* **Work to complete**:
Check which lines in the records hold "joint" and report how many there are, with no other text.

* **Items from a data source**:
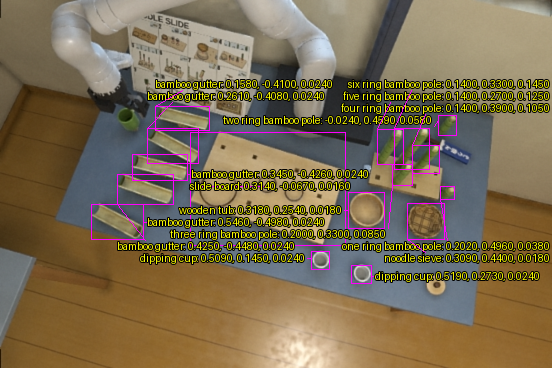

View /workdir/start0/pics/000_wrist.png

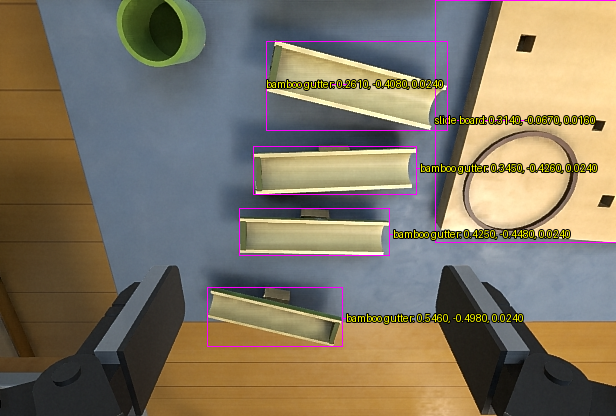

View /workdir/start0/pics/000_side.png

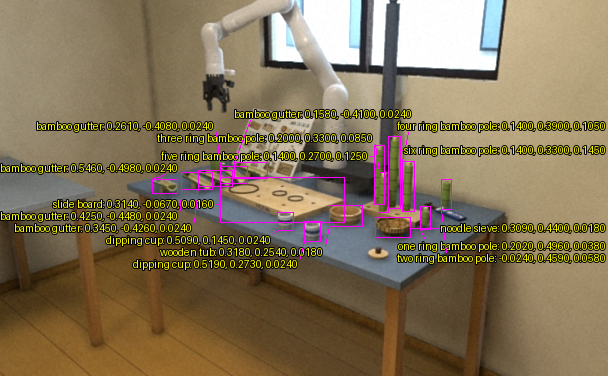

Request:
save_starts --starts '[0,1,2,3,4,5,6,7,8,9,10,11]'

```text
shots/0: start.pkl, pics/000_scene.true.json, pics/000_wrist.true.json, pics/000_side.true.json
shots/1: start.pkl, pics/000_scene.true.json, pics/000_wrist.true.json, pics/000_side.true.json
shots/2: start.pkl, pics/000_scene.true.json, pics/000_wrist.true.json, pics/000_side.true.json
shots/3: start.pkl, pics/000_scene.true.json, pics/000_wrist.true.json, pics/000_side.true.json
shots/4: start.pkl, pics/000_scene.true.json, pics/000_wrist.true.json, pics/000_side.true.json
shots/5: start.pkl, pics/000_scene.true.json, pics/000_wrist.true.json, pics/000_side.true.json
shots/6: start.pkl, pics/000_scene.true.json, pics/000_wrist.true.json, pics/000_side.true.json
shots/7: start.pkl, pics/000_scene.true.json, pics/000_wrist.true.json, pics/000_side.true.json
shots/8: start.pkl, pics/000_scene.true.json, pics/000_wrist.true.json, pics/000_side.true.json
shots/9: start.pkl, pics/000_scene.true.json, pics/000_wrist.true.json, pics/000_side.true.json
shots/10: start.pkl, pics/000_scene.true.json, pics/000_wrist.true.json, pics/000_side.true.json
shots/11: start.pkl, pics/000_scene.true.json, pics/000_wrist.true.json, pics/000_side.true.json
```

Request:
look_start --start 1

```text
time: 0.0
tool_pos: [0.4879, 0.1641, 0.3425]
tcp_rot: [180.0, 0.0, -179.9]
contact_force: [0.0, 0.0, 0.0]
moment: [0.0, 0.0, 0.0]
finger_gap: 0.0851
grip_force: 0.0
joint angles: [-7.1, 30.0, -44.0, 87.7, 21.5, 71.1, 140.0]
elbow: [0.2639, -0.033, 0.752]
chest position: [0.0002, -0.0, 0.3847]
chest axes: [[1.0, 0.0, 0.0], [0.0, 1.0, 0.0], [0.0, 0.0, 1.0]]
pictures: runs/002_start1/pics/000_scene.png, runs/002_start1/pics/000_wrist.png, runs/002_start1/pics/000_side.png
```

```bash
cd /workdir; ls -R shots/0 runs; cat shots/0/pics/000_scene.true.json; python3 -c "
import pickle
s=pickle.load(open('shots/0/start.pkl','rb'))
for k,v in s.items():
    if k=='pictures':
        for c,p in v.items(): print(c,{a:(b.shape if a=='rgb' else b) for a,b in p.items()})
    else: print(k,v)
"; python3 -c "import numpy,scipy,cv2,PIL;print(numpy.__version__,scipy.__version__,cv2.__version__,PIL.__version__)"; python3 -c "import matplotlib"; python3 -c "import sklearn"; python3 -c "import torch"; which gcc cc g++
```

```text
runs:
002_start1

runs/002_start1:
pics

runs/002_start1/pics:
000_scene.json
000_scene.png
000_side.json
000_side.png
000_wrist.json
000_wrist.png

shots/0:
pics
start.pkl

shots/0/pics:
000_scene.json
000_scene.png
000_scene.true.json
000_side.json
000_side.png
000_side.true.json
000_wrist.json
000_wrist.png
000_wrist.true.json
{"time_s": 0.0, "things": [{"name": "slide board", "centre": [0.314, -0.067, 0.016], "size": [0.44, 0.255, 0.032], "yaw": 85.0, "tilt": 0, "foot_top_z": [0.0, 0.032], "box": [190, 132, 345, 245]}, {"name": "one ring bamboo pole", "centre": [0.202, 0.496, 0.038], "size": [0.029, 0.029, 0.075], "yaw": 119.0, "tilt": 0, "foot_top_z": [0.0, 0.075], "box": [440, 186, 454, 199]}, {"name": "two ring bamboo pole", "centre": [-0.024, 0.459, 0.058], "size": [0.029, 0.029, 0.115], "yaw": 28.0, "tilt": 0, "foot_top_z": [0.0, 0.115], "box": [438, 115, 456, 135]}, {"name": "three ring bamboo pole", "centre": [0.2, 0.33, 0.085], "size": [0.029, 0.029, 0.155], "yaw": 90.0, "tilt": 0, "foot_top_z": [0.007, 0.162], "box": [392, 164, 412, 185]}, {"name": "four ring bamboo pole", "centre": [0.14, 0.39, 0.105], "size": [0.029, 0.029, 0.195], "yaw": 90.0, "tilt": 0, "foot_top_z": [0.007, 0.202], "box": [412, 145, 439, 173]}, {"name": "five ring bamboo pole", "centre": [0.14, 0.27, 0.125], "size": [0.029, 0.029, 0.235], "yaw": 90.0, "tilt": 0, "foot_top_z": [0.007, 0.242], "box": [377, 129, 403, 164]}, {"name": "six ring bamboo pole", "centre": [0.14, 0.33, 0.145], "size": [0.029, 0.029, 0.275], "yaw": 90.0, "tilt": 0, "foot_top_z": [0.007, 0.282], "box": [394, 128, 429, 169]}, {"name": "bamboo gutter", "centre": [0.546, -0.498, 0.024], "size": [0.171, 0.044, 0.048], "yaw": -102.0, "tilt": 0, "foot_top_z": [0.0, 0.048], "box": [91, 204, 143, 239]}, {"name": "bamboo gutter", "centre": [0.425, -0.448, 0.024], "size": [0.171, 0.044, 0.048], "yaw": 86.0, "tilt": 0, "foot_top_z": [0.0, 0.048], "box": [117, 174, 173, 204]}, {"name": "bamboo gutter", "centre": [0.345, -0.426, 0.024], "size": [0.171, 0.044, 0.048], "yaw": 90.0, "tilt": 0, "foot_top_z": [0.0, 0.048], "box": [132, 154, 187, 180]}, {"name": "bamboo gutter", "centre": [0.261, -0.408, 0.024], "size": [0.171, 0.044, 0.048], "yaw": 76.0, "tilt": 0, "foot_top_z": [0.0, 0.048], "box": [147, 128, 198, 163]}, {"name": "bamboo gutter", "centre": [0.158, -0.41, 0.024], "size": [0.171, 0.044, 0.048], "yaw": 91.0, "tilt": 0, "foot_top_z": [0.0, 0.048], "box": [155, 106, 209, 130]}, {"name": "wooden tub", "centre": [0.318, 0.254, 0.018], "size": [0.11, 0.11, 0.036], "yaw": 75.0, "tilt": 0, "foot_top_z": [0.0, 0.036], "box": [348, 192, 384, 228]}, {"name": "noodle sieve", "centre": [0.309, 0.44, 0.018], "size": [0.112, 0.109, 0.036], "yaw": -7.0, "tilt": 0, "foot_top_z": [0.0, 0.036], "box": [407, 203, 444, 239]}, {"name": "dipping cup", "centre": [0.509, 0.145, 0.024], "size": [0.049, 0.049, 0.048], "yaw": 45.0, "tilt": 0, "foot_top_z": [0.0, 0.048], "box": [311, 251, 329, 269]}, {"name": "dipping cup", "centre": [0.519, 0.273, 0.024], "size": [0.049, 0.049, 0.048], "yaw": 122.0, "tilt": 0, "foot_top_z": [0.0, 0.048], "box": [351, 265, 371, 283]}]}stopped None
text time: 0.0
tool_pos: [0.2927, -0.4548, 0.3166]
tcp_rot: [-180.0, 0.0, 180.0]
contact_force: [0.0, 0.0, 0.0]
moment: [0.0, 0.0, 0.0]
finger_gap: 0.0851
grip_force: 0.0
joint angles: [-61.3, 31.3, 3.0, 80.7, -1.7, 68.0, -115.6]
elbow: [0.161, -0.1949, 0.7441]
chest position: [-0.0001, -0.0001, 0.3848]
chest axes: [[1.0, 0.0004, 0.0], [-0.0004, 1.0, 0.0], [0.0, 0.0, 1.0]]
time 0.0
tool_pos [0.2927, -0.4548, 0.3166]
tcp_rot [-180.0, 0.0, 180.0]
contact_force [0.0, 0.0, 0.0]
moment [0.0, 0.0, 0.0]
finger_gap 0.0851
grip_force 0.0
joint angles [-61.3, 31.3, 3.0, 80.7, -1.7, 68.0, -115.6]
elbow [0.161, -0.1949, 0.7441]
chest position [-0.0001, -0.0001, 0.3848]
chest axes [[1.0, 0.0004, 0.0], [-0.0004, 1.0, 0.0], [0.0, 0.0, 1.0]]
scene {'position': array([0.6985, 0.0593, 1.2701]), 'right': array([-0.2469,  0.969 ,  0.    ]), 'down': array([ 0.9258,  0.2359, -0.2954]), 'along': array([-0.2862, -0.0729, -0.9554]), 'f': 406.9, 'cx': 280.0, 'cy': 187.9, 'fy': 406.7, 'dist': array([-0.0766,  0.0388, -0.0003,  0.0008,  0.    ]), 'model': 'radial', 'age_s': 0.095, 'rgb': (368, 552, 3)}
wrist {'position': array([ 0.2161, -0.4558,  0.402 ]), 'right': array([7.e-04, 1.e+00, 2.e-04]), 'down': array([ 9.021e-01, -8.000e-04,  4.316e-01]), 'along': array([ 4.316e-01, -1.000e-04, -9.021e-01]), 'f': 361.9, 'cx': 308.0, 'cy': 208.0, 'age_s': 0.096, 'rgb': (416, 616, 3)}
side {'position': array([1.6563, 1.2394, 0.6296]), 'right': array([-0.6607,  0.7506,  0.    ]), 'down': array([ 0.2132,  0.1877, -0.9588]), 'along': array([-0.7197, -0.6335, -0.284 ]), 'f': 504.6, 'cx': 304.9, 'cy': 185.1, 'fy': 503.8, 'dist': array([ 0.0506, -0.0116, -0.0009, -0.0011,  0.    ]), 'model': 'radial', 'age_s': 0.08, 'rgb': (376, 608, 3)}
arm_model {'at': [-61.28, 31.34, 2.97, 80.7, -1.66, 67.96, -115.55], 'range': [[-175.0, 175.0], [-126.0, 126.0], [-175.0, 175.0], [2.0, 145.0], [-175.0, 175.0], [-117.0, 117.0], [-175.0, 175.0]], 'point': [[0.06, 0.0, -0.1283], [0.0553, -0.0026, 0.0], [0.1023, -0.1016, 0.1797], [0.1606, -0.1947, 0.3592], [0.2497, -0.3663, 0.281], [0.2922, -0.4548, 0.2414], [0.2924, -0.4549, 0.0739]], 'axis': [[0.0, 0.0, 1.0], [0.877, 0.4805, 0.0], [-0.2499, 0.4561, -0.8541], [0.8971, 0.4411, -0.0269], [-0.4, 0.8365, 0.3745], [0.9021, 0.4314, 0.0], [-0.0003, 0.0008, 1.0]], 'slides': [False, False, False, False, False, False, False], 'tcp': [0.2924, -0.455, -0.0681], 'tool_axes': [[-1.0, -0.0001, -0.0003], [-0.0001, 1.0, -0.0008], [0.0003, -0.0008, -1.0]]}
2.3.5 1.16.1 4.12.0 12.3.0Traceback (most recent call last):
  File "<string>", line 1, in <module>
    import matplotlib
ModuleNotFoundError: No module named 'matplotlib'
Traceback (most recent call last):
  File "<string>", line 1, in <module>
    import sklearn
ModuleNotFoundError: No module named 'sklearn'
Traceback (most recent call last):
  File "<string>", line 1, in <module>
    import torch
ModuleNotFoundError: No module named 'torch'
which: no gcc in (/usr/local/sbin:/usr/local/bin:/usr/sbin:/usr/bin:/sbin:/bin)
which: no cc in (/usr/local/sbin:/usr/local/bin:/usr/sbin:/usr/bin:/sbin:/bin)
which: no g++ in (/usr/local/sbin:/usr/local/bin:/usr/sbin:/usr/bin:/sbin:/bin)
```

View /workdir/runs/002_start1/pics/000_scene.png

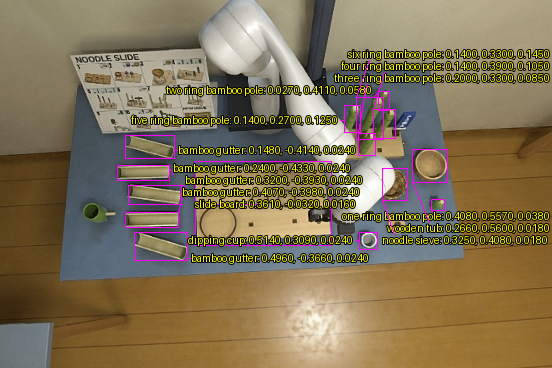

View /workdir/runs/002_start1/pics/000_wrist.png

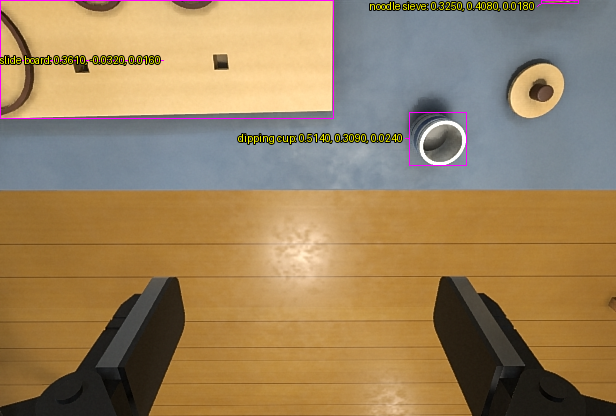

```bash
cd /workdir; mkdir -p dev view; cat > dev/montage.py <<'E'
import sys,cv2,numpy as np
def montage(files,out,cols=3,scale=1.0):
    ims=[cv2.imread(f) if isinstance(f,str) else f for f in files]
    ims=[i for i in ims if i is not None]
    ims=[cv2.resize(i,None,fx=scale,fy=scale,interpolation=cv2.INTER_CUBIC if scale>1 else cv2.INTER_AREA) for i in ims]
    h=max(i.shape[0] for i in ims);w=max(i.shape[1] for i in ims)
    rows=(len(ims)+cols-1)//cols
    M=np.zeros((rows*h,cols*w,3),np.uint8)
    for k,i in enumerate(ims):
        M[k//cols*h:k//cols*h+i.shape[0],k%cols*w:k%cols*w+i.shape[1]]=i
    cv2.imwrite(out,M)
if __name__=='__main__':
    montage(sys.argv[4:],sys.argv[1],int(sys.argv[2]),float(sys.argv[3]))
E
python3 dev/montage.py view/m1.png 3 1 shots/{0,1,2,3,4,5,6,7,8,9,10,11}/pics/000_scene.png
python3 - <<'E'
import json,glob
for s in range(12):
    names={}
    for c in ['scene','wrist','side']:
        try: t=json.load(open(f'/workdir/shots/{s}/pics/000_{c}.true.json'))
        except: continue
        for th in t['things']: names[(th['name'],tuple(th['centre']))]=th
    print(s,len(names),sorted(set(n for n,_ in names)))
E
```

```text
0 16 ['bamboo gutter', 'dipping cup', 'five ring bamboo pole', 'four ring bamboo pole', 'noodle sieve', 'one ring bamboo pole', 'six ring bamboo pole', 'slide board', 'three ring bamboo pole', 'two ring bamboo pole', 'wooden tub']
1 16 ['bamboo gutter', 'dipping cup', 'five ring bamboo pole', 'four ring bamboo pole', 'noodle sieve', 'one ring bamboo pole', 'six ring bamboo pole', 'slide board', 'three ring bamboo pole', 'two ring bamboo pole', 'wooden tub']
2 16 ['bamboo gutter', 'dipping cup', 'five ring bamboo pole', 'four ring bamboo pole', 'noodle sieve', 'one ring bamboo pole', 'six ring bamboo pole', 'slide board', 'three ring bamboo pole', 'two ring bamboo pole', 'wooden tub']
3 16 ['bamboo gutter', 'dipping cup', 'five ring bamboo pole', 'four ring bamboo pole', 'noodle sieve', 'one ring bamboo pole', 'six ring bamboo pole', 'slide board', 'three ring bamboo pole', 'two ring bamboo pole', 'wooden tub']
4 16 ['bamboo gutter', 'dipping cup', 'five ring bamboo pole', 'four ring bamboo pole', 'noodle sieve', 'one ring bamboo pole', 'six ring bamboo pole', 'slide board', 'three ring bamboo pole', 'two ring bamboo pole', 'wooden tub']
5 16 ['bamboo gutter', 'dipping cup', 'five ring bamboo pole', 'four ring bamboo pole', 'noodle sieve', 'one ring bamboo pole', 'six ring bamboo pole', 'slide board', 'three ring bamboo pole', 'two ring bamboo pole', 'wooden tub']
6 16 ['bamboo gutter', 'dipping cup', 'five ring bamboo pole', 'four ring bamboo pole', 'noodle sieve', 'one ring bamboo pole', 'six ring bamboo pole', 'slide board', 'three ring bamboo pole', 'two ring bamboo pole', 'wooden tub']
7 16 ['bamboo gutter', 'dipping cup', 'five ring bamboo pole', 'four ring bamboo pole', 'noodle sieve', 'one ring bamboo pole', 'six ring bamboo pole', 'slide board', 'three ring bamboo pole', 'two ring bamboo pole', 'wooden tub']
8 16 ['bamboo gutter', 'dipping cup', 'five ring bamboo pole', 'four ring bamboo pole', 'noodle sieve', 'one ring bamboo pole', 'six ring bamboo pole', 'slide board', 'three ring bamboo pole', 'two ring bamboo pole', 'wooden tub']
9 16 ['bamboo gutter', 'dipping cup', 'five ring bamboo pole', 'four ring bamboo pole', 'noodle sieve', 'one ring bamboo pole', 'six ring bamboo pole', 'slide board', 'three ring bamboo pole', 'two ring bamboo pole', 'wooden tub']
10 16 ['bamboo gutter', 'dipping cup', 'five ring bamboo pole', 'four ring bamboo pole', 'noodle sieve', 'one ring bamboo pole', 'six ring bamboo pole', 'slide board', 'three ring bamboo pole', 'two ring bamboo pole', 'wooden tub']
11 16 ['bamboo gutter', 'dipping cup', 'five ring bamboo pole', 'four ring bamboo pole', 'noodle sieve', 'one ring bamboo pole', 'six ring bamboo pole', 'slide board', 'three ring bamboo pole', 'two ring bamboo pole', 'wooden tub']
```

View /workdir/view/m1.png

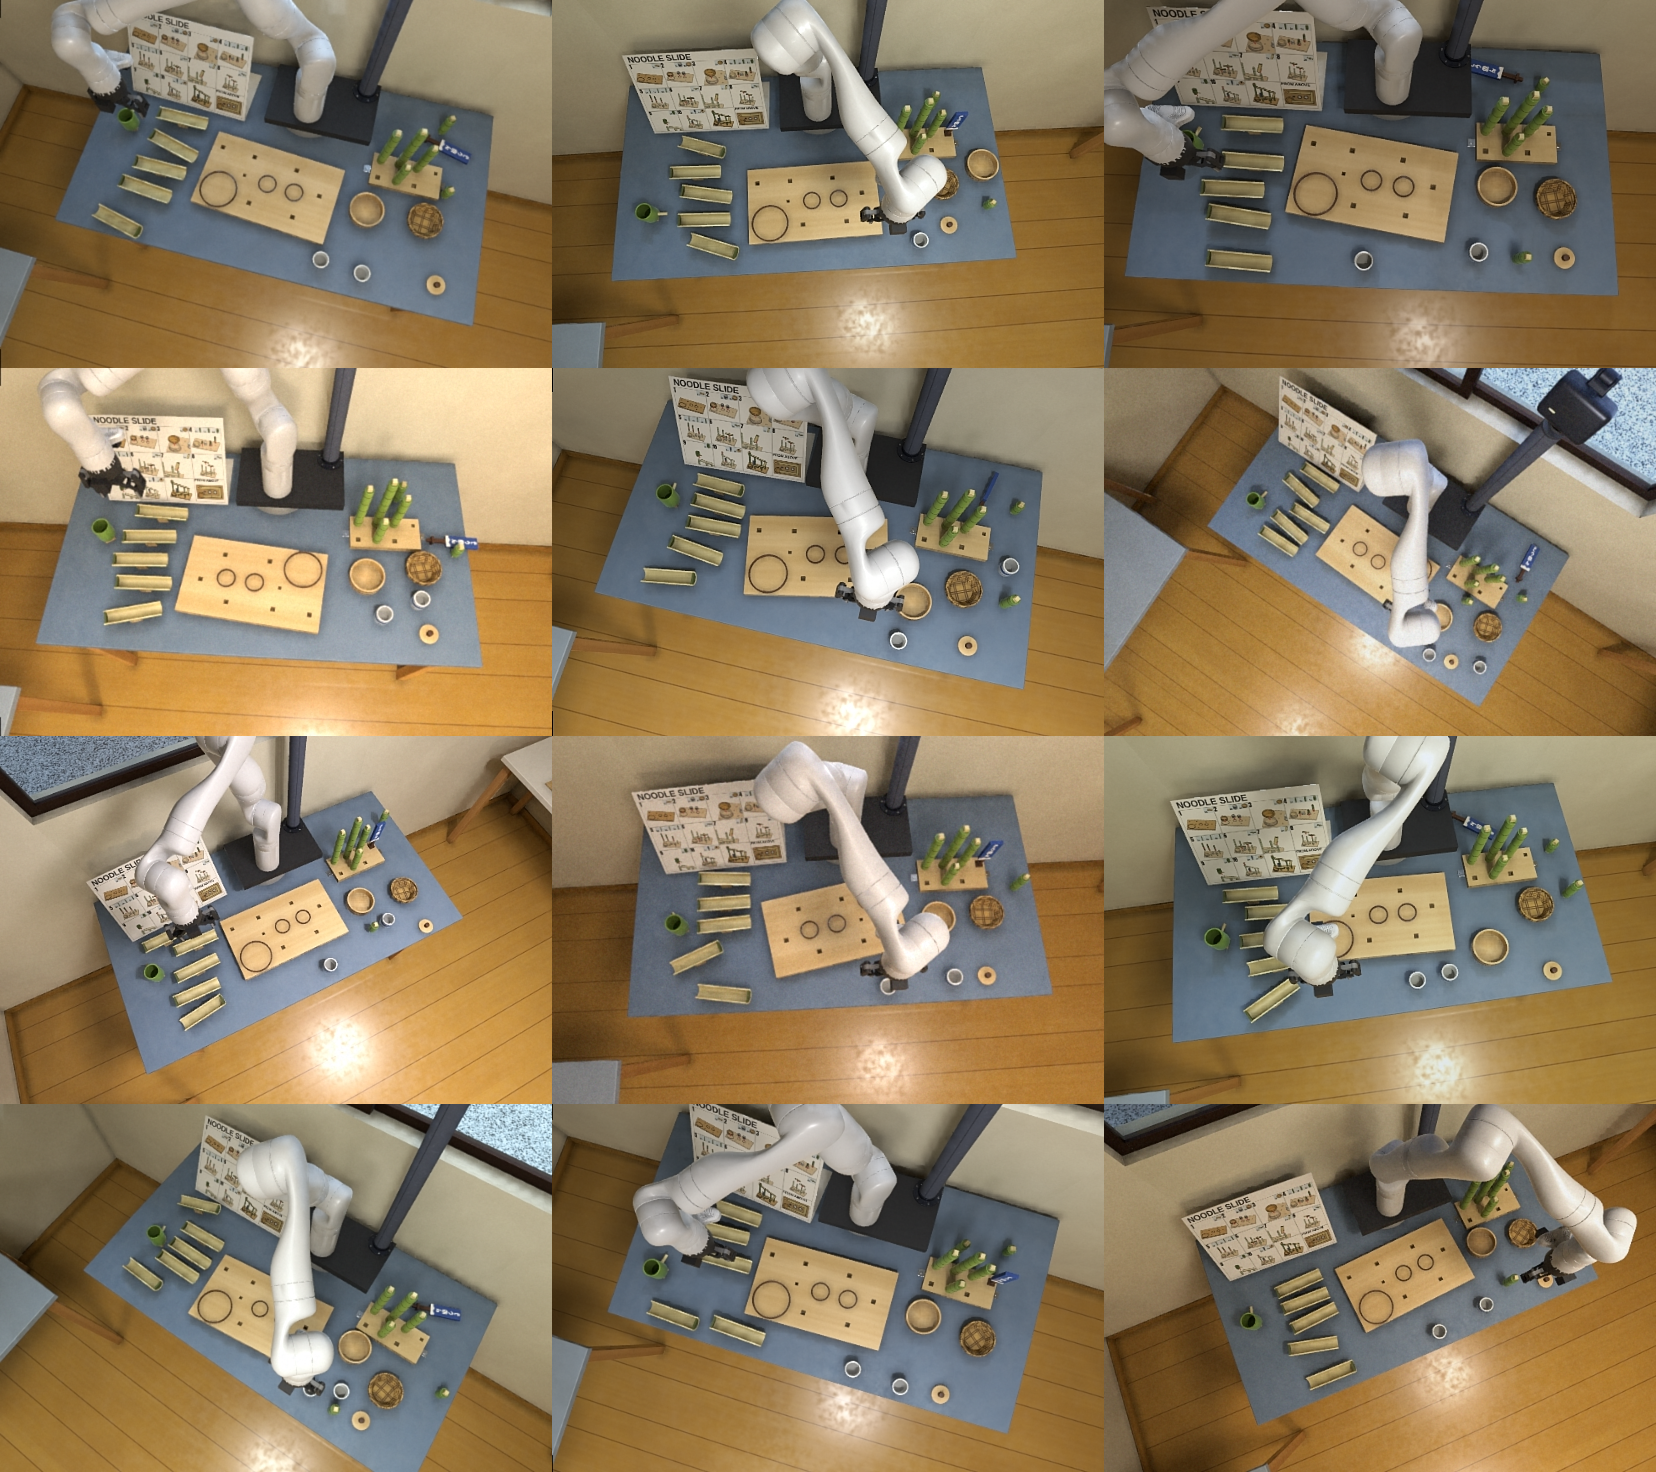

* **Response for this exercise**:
3